Why did Isetan Mitsukoshi, which owns 52.73% of Isetan (Singapore), offer $7.20 per share?

According to a group of long-term shareholders, the SOA offer still values Isetan below its intrinsic value. The reason is that Isetan adopts historical cost accounting (like City Developments). Its properties are valued at cost, with less depreciation and impairment. As a result, the valuation of its investment properties and its property, plant and equipment (PPE) are likely to be less than what they could receive on the open market.

Based on the revaluation surplus that Isetan has in its annual report for its investment properties (25.77% of Wisma Atria and 50% of Kallang Pudding Lane) of $308.9 million, and the book value of its investment properties of $25.8 million, the surplus is $283.1 million.

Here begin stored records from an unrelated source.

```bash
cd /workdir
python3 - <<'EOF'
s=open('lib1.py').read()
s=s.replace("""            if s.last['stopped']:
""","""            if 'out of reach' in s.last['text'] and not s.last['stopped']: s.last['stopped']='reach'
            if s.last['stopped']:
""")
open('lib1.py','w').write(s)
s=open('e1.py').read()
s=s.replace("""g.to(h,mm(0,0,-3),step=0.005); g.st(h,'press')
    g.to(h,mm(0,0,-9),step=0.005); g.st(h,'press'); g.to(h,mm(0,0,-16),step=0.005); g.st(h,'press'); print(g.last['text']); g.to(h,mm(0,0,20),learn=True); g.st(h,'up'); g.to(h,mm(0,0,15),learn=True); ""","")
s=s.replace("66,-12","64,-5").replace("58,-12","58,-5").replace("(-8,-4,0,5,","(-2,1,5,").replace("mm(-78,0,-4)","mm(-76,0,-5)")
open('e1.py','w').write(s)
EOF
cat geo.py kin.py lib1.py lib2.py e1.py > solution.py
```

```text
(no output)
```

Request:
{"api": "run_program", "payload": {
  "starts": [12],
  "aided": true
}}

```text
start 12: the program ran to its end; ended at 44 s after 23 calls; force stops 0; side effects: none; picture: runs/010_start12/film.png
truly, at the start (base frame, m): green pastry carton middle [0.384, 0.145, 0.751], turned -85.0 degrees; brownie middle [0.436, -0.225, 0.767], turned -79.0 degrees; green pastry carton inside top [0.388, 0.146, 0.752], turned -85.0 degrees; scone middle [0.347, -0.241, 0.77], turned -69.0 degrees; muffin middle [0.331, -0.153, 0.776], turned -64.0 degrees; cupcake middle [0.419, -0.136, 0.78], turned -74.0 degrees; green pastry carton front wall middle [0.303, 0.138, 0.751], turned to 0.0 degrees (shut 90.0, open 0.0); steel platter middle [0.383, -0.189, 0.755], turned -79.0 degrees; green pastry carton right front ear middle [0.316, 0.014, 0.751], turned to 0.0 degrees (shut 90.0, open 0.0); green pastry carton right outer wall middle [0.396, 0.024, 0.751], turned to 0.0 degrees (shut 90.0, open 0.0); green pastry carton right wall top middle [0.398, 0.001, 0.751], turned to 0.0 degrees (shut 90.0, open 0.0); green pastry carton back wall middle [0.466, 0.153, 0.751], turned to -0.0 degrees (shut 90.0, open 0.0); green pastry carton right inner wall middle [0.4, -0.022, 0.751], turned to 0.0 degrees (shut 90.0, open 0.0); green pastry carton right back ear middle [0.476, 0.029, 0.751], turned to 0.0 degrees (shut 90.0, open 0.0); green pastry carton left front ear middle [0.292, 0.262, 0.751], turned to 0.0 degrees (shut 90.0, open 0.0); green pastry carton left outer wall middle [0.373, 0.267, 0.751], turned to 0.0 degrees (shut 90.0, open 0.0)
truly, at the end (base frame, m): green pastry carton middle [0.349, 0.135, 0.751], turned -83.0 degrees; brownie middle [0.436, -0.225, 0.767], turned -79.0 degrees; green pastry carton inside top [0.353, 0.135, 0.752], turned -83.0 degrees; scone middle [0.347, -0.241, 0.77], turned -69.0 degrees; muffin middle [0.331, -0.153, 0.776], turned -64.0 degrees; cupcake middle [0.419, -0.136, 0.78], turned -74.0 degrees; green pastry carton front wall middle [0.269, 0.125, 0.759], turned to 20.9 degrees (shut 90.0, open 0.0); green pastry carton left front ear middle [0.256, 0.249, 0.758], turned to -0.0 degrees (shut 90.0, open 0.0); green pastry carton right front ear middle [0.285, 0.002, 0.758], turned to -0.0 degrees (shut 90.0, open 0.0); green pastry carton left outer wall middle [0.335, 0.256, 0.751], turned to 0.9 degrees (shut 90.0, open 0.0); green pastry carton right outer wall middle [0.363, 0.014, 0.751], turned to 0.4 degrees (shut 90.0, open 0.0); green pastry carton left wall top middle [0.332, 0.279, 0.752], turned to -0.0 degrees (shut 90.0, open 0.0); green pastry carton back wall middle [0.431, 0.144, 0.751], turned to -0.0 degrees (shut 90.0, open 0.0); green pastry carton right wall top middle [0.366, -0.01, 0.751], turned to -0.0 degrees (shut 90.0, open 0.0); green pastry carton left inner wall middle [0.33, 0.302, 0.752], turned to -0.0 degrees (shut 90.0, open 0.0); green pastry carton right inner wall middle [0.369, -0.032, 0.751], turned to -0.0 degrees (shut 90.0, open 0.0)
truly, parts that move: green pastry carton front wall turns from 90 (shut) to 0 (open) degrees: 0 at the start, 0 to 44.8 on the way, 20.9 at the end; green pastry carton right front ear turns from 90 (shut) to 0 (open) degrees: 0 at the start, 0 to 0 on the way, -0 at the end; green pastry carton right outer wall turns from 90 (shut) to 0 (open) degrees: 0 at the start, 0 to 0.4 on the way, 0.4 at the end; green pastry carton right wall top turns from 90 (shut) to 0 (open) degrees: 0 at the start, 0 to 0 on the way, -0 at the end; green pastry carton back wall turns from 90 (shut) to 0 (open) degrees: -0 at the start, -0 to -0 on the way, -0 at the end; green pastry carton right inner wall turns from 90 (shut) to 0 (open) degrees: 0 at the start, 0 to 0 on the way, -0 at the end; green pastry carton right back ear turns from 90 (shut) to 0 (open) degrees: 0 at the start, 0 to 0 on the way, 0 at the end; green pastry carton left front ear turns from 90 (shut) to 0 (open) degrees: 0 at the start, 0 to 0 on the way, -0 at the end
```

The Edge Singapore previously indicated this is a $6.86 per share surplus. A $6.86 surplus implies a $ revalued NAV (RNAV) of $9.44 per share.

Low dividends

The revaluation surplus does not consider Ise[1]tan’s other properties under its property, plant and equipment (PPE). Based on the annual report, the property part of PPE is carried in the balance sheet at $14.673 million as of Dec 31, 2023. The minorities argue that this value should be included. The PPE properties comprise the Isetan Office Building on Havelock Road, a 50% stake in Kallang Pudding Warehouse and a unit at Valley Park. The Isetan Office Building and Kallang Pudding Warehouse are freehold, and the Valley Park condominium sits on 999-year land (pretty much freehold).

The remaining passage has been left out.